What is most critical is who unexpectedly comes to visit Barton – her passive-aggressive, vindictive mother.

The pair have been estranged since Barton abandoned her poor rural community roots to go to college and live in New York. Often, Linney (who spends the bulk of the play narrating to the audience) will leave her hospital bed, take the adjoining chair, take on a thick accent and portray Barton’s mother. 

The play sticks closely to Strout’s original prose and first-person perspective – to the extent that it is credited to Strout, as adapted by Rona Munro. In a style of free association, it bounces back and forth between hospital room conversations and doctor visits, memories of Barton’s traumatic childhood (including being locked in a truck each day while her parents were away at work), and details of her future (such as getting divorced and achieving popular and critical success as a writer). 

Projected images of corn fields and the New York cityscape are used to assist in the abrupt transitions in time and location, and the expanse of the stage is reduced (with some audience members sitting onstage, surrounding Linney) in order to create a sense of intimacy. Nevertheless, the play feels increasingly disjointed and hard to follow as it goes along. One can also lose interest due to its emphasis on observation and description over narrative tension. 

Linney does much to enliven the production, providing alert, expressive narration and conveying a vulnerable and sensitive lead character in addition to Barton’s abrasive and complicated mother. Director Richard Eyre surely deserves credit for both the production’s design elements and Linney’s performance.
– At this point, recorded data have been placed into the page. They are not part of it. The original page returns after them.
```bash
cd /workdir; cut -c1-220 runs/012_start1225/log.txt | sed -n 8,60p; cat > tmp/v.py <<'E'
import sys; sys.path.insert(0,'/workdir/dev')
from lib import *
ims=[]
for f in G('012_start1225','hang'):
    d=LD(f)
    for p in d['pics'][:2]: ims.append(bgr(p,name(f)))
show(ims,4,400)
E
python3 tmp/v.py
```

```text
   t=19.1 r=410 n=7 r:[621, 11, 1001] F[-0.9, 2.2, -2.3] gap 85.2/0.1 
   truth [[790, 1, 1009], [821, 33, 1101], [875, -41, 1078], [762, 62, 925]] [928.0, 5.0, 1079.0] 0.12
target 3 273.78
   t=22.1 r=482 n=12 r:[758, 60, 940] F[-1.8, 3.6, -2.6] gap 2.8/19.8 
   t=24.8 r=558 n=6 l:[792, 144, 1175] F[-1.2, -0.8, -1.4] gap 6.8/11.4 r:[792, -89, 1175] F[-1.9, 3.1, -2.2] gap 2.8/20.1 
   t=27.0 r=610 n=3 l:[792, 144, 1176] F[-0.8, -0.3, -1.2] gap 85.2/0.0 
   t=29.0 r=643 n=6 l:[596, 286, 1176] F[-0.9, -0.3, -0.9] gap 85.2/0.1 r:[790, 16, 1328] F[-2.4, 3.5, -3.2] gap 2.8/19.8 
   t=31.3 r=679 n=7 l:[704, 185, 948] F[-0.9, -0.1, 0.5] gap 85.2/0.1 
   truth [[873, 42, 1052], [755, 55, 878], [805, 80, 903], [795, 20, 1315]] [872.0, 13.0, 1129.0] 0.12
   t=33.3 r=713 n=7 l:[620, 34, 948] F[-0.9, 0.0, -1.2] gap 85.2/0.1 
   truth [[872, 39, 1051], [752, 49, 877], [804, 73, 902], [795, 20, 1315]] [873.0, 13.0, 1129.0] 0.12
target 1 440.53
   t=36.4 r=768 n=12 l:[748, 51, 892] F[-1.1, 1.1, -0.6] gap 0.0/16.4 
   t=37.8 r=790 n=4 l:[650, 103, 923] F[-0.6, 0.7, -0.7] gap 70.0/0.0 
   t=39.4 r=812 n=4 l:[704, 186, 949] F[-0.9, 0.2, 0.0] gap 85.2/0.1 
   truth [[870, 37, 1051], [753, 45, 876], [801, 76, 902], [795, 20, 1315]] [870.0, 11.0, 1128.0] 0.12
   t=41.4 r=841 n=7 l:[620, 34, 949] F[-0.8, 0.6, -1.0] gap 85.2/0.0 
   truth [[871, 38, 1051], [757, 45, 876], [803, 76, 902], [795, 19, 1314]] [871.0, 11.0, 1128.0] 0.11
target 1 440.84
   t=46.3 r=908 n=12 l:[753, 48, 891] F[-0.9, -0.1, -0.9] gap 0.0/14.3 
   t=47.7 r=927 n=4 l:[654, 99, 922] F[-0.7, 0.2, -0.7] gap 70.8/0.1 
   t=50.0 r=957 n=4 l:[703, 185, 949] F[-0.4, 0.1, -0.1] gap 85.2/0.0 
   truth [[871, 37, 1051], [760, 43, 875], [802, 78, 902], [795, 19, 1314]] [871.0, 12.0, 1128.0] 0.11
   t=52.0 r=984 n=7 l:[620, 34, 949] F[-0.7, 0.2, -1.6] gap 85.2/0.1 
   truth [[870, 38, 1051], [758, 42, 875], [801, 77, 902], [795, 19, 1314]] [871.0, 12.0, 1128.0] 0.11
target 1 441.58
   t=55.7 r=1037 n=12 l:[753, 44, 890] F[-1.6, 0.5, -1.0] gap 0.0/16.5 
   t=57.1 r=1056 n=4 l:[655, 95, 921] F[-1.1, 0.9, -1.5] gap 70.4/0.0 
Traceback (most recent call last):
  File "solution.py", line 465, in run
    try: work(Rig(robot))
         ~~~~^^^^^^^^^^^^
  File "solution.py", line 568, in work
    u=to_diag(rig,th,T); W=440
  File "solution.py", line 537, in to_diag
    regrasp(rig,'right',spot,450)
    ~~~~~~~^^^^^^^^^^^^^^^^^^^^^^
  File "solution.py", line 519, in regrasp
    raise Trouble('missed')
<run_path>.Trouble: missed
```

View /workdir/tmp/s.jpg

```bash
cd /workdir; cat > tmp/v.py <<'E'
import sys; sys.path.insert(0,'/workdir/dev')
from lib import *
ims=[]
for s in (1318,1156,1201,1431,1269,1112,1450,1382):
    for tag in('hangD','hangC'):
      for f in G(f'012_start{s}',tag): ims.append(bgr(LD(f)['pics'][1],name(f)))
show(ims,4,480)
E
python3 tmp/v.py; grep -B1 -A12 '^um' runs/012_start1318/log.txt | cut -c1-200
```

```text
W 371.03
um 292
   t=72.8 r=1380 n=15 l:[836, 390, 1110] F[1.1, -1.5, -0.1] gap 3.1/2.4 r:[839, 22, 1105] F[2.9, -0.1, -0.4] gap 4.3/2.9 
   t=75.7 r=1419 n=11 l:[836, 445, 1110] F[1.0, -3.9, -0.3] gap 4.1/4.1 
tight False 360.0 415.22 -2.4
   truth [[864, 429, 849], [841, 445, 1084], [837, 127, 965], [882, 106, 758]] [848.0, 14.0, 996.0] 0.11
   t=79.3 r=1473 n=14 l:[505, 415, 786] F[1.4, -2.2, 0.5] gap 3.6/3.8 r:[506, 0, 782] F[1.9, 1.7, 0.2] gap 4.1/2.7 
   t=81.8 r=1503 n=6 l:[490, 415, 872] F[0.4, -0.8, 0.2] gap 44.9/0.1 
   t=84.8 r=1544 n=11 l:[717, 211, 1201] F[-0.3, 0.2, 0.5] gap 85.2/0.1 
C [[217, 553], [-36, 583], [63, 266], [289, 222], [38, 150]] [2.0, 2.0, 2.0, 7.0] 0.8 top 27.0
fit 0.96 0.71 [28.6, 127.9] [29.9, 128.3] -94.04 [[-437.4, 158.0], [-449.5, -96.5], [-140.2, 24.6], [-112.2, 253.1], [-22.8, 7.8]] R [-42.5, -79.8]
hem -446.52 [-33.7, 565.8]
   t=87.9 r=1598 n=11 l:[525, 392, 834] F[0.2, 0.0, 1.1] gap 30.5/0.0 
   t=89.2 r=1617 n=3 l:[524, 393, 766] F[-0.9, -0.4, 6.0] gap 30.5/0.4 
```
Had the novel been converted into a straightforward, multi-actor drama, many would probably have complained that Strout’s meditative authorial voice got lost in the process. But in its current form, “My Name is Lucy Barton” is not unlike a glorified, live audio book. Coincidentally or not, it was just announced that an audio version of the play with Linney will soon be released.

2.5 stars

“My Name is Lucy Barton” runs at the Samuel J. Friedman Theatre through Feb. 29. 261 W. 47th St., lucybartonplay.com.